Simply put: These Republican provisions will undermine US national and economic security.

Constraints on New START implementation will infringe on the Pentagon’s ability to implement the treaty in the most cost-effective manner, perhaps even leading the United States to miss the treaty’s 2018 implementation deadline, which could cause Russia to rethink its own commitment to the treaty. Limitations requiring the United States to maintain no fewer than the New START level of 1,550 deployed warheads in perpetuity is equally counterproductive; a credible deterrent can be maintained with a much smaller arsenal.

Moreover, holding New START implementation and further reductions hostage to increased spending for nuclear weapons programs ignores the current economic reality. The 1251 report was crafted before Congress approved the bipartisan Budget Control Act, which requires reductions in the projected growth of defense spending. Even with these budget limitations, the 2013 budget request for NNSA weapons activities is an increase of $363 million, or 5 percent, above last year’s level. The Obama administration pledged to sustain the capabilities necessary to maintain the health of the nuclear stockpile and it is vigorously doing so.

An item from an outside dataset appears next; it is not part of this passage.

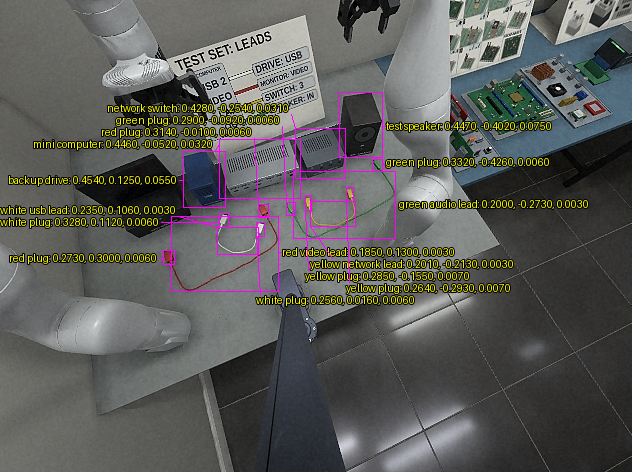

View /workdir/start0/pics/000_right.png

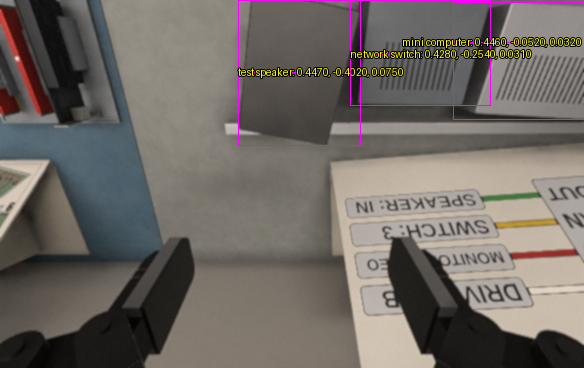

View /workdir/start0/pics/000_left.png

In fact, the cuts to weapons activities that the Republicans are now decrying not only began before the Budget Control Act was even negotiated; they were spearheaded by the Republican-led House.

House Armed Services Committee Republicans ignored the Budget Control Act constraints when increasing nuclear weapons spending, even though the Pentagon and the NNSA argue that this spending is unaffordable, would require cuts to other more relevant defense programs, and is not even necessary since alternatives are available. Current Republican efforts to rein in the Obama administration’s nuclear arms reduction agenda are eerily consistent with previous efforts to do so. Then and now, partisan obstructionism threatens to prevent the common sense steps necessary to putting America’s nuclear posture on a post-Cold War, post-9/11 footing.